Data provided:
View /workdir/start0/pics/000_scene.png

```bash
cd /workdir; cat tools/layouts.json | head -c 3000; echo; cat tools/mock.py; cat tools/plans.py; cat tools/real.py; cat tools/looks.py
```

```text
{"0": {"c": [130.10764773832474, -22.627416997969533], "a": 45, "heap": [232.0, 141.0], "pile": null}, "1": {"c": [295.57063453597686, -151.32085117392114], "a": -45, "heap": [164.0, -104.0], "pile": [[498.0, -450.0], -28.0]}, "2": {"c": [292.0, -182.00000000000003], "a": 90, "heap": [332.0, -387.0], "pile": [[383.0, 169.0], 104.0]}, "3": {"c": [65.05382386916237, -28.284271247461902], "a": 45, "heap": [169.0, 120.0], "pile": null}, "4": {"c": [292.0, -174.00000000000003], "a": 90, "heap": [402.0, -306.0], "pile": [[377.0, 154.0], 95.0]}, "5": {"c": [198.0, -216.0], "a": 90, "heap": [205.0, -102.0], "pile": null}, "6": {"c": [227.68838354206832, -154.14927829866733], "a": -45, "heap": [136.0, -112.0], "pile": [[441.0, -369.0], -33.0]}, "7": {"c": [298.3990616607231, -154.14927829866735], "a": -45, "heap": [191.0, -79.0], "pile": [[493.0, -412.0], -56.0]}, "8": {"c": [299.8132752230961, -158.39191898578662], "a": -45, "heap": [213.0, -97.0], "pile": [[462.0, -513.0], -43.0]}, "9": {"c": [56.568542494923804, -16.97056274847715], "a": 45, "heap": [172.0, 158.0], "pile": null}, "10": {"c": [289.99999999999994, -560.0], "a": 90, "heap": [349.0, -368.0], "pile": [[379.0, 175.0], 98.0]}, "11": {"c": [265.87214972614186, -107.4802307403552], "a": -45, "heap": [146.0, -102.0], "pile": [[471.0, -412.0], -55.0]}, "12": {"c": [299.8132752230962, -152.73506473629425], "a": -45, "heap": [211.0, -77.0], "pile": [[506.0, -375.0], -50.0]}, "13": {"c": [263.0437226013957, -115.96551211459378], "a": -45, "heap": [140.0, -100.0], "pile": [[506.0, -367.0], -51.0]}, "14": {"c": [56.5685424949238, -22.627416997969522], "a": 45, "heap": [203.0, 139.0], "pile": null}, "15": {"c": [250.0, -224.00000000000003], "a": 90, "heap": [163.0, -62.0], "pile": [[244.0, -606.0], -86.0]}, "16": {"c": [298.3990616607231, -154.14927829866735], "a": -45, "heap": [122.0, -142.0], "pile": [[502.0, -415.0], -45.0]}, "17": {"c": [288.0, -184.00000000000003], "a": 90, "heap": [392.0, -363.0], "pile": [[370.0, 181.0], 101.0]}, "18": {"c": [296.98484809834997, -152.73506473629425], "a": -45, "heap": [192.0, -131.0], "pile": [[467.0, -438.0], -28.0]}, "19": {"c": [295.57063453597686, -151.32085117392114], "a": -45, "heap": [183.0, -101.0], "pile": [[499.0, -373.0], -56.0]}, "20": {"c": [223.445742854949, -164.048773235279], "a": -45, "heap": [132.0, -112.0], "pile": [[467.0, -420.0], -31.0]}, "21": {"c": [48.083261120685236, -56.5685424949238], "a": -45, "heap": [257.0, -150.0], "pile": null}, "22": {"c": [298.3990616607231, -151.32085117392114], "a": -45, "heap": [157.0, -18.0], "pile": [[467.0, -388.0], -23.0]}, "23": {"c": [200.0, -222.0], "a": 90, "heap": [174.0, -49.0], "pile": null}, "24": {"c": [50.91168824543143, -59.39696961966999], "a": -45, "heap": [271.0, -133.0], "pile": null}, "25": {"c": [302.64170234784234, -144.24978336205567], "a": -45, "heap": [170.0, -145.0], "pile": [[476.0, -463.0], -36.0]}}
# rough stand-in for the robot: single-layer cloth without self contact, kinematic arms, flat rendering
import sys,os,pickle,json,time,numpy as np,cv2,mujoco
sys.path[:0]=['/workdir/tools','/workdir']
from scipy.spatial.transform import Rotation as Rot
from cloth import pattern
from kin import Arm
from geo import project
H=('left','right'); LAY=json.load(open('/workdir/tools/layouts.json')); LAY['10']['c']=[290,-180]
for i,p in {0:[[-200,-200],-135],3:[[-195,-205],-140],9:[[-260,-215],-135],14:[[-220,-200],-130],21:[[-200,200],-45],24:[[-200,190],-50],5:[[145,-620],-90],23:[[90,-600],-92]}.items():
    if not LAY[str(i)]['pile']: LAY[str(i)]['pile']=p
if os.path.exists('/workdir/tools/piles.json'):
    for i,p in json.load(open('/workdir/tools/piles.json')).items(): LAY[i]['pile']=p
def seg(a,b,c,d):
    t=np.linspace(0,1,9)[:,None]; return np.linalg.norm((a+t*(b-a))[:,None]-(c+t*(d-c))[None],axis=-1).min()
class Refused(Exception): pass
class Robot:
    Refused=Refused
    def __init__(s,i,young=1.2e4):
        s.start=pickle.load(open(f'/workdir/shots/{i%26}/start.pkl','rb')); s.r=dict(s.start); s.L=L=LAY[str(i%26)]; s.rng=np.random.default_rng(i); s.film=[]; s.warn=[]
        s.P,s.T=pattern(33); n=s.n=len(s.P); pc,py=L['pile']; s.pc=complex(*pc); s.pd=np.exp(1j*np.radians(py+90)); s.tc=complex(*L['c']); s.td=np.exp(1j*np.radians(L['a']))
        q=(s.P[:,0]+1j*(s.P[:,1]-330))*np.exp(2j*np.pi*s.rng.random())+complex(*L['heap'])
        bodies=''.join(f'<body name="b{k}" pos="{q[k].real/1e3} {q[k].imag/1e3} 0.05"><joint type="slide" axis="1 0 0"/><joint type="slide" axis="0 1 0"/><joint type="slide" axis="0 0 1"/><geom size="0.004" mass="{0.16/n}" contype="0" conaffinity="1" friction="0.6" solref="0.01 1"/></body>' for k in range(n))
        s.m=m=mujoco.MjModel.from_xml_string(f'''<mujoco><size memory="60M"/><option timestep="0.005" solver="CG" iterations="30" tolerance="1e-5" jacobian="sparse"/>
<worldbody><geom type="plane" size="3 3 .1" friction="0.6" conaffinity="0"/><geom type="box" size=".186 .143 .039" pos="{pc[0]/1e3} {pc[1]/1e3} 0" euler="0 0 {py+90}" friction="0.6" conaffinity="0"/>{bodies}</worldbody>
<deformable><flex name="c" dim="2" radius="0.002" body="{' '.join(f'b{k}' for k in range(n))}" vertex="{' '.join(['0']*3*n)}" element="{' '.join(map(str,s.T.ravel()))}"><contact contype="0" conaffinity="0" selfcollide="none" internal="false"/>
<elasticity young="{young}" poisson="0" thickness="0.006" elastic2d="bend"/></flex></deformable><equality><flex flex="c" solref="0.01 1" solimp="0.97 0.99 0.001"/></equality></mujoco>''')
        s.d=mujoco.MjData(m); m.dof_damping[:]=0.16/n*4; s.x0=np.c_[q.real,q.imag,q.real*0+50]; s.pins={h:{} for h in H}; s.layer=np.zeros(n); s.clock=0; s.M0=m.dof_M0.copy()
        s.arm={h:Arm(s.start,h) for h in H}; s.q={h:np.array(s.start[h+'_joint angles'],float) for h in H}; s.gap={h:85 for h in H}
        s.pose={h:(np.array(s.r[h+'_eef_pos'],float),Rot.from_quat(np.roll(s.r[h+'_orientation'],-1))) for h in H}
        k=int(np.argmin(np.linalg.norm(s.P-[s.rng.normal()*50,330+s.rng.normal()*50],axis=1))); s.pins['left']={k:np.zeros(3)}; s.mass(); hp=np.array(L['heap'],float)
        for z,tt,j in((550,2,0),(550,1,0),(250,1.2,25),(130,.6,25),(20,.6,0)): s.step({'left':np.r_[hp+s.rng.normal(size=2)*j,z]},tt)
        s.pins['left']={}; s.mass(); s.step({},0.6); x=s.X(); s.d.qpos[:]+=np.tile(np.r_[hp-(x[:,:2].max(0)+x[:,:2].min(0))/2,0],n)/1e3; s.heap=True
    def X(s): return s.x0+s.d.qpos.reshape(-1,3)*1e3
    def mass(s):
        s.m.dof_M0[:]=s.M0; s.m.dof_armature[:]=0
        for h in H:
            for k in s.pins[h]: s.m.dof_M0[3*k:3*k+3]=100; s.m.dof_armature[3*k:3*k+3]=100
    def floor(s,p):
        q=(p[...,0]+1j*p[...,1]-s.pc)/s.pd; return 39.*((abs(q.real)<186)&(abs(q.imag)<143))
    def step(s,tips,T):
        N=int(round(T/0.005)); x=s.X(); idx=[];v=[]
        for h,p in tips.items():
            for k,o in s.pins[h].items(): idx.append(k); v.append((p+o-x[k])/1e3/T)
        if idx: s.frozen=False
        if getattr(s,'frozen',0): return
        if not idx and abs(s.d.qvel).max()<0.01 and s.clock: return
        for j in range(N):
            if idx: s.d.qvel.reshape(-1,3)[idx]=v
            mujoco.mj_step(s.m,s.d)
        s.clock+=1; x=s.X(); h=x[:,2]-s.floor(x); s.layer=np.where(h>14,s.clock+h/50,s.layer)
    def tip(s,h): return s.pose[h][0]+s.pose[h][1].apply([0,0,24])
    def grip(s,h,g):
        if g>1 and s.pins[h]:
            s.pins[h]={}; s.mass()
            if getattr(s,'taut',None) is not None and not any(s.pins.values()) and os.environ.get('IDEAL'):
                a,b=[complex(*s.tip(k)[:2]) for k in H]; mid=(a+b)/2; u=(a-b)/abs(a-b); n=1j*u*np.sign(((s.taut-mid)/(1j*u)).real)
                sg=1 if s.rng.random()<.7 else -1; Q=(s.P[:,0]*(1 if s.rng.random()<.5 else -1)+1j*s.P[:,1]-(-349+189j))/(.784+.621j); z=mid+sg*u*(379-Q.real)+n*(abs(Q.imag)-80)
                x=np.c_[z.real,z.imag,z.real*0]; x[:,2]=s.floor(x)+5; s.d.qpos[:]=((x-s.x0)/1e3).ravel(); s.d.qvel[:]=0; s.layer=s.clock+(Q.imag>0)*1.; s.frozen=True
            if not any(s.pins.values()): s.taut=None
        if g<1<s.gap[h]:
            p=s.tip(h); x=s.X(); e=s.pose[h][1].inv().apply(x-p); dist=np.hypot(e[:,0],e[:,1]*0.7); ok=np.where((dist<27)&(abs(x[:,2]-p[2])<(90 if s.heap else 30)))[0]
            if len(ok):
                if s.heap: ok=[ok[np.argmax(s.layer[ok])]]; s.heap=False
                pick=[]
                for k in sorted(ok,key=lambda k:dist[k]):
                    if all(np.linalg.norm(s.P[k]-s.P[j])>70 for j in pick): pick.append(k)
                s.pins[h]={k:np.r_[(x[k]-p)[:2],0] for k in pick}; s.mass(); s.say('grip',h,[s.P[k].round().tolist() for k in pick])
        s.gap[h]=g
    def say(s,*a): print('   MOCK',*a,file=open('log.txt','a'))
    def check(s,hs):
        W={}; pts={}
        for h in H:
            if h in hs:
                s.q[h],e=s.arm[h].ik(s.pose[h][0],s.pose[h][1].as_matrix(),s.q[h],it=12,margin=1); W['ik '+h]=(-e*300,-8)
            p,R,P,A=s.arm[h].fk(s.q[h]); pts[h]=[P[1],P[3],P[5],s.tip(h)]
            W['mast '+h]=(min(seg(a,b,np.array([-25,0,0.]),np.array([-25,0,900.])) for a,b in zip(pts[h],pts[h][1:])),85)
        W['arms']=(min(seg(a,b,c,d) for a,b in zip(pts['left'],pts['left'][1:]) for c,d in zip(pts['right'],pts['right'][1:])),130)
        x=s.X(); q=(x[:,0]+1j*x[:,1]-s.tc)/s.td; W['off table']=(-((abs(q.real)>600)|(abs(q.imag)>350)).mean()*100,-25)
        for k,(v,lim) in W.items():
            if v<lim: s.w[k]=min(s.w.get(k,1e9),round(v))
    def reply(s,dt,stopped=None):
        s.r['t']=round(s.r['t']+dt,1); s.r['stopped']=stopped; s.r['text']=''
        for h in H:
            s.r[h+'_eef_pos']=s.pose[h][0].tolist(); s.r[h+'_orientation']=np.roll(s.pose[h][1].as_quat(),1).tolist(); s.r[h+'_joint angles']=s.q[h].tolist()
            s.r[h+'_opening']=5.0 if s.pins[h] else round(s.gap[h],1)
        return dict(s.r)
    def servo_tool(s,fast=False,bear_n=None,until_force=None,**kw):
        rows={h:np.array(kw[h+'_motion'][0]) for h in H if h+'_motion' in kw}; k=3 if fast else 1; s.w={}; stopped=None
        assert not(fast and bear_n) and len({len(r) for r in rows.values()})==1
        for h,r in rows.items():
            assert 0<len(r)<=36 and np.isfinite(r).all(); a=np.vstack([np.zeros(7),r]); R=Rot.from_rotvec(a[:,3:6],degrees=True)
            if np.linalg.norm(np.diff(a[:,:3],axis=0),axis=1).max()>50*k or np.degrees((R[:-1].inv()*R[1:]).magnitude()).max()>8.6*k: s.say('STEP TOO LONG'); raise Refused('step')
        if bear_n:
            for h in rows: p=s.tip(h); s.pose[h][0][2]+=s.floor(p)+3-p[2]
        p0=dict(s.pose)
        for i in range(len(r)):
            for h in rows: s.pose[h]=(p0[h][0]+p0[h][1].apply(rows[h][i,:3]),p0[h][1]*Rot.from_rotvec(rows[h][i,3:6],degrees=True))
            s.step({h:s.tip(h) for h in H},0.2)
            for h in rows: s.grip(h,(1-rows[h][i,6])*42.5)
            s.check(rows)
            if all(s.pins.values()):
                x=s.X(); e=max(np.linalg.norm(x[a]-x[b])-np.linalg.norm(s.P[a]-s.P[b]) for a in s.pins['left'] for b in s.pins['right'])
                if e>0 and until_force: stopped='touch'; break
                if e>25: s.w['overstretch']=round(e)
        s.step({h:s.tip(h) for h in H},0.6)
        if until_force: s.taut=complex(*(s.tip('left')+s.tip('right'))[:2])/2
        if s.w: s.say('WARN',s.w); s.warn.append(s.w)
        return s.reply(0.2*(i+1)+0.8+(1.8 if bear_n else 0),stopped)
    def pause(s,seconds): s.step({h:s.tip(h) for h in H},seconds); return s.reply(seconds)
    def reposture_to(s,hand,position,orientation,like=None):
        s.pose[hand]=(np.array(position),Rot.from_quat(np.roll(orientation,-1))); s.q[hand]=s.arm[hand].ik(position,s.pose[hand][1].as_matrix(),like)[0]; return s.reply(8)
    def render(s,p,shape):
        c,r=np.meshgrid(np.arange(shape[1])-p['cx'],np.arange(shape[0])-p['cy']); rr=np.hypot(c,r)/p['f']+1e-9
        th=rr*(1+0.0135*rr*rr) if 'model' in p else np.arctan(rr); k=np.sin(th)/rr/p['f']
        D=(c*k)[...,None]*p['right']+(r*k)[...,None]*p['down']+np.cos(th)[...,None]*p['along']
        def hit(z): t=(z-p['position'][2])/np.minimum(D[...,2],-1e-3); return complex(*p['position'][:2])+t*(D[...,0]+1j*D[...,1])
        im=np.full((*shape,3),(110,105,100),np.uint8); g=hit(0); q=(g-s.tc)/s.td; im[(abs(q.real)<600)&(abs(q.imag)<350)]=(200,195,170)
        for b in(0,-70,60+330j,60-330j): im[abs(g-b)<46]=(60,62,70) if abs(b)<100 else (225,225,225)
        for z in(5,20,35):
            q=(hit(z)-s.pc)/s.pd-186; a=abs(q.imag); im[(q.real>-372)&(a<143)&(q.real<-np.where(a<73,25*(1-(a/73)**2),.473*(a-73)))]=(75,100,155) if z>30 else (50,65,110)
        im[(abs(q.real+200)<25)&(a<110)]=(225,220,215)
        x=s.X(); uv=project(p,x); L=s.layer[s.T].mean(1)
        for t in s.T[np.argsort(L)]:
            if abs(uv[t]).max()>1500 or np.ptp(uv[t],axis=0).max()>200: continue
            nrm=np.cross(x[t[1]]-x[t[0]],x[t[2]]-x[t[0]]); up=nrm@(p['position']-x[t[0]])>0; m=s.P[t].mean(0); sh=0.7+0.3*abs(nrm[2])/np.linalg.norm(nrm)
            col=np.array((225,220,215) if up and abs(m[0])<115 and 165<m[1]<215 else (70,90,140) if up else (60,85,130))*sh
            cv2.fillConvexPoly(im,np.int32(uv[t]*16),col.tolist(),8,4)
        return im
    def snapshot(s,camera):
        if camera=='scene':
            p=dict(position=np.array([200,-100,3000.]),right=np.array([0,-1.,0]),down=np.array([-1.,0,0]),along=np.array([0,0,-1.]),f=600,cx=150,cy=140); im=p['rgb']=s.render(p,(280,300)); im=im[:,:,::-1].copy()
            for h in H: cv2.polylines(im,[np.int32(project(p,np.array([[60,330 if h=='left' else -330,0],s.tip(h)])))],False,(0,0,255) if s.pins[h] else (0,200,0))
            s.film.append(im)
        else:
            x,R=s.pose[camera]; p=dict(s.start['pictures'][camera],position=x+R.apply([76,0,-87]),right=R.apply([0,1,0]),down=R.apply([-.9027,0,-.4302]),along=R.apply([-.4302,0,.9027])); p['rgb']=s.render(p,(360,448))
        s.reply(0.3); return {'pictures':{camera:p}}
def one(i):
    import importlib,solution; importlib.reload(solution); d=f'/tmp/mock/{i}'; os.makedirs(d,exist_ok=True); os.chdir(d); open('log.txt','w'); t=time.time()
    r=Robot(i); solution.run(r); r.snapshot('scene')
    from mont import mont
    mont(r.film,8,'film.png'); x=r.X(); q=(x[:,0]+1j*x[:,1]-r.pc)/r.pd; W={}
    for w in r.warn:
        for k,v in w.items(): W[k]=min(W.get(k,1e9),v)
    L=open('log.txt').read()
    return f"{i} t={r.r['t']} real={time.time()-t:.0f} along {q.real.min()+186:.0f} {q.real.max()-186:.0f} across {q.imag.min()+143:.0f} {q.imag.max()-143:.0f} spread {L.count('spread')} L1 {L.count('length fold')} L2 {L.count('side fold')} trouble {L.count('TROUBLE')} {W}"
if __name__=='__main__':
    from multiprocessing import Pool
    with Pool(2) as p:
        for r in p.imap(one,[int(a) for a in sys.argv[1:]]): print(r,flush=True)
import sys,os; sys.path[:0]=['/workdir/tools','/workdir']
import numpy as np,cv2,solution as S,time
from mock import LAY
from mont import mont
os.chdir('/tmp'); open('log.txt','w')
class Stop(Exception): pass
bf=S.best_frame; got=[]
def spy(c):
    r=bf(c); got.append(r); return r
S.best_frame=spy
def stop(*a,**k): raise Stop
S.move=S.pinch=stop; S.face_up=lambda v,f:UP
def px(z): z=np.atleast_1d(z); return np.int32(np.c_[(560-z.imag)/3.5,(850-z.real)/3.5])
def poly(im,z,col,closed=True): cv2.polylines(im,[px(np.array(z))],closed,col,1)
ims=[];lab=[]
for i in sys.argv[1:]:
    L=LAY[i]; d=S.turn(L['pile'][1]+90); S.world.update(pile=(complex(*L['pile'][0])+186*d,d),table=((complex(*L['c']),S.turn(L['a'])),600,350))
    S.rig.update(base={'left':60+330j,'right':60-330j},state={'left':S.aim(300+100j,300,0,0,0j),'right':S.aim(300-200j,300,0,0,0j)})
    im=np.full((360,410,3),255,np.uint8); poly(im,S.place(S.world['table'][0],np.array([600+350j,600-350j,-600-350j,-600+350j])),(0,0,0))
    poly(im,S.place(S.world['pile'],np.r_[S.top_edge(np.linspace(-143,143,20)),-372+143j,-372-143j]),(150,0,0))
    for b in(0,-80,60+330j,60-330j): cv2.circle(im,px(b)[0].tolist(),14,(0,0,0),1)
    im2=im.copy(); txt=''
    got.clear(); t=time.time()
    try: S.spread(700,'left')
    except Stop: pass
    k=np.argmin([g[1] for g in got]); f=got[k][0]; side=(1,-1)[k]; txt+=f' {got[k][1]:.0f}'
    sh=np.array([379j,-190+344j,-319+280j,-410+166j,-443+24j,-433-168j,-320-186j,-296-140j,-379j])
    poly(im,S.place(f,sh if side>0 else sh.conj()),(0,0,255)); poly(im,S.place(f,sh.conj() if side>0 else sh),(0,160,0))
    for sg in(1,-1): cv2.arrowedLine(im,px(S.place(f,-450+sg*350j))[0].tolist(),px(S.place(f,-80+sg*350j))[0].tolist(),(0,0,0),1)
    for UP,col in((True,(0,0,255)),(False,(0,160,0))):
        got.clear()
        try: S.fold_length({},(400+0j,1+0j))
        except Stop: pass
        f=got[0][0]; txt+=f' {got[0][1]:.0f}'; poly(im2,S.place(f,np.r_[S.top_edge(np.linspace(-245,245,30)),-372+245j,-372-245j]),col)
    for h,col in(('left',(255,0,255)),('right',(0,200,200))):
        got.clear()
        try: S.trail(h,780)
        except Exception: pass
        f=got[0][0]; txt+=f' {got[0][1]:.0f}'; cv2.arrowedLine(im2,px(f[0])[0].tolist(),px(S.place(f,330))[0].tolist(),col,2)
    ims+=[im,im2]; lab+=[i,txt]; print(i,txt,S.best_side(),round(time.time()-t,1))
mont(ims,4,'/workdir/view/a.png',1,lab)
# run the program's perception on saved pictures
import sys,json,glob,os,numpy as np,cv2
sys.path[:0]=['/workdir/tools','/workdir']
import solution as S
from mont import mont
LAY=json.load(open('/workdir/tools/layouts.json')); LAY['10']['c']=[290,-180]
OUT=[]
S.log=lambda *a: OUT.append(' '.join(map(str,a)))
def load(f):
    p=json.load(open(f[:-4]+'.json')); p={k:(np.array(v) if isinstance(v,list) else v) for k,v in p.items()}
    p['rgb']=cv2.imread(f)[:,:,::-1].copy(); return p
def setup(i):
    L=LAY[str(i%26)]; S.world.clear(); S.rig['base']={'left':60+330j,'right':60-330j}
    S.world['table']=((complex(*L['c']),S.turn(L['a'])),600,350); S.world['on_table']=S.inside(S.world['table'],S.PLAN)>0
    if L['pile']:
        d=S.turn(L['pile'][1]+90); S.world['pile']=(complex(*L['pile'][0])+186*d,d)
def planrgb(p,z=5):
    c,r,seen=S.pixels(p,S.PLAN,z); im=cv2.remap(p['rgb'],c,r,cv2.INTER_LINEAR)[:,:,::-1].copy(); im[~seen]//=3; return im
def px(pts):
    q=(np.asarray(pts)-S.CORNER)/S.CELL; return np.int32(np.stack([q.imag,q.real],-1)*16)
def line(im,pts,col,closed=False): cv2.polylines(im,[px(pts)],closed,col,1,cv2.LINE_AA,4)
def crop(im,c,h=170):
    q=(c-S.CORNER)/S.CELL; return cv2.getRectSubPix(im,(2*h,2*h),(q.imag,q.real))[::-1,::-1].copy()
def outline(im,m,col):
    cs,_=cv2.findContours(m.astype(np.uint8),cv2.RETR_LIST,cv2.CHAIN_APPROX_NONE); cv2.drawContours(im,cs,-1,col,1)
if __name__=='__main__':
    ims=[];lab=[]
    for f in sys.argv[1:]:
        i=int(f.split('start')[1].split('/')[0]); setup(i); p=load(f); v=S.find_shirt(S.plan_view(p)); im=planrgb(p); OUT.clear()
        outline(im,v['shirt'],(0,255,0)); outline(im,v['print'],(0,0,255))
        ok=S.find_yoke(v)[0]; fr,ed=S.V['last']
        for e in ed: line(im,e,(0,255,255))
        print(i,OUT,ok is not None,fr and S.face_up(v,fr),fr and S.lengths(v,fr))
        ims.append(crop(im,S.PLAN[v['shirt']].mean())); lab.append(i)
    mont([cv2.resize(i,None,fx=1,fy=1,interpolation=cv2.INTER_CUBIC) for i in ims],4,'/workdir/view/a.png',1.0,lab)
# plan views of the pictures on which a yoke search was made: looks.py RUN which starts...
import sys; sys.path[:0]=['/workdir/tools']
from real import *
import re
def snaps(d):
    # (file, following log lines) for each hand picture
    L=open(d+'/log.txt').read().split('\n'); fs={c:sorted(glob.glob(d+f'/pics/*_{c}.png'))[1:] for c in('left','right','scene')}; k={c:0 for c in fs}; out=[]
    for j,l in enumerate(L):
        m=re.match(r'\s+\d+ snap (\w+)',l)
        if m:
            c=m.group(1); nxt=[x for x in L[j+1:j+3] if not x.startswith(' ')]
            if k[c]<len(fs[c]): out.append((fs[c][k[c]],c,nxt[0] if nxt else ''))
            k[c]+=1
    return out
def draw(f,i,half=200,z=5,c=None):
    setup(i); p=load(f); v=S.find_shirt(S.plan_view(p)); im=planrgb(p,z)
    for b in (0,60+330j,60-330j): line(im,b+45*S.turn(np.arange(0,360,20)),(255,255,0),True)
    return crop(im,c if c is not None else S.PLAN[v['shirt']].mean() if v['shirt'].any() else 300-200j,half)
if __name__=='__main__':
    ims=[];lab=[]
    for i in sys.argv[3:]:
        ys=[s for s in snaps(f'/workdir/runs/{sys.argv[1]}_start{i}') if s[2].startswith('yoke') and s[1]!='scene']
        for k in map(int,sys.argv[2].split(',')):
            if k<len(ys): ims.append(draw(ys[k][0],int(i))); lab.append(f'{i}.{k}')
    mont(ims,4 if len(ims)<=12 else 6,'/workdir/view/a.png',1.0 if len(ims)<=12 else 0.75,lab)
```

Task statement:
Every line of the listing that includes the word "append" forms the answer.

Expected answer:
            for k,o in s.pins[h].items(): idx.append(k); v.append((p+o-x[k])/1e3/T)
                    if all(np.linalg.norm(s.P[k]-s.P[j])>70 for j in pick): pick.append(k)
        if s.w: s.say('WARN',s.w); s.warn.append(s.w)
            s.film.append(im)
    r=bf(c); got.append(r); return r
S.log=lambda *a: OUT.append(' '.join(map(str,a)))
        ims.append(crop(im,S.PLAN[v['shirt']].mean())); lab.append(i)
            if k[c]<len(fs[c]): out.append((fs[c][k[c]],c,nxt[0] if nxt else ''))
            if k<len(ys): ims.append(draw(ys[k][0],int(i))); lab.append(f'{i}.{k}')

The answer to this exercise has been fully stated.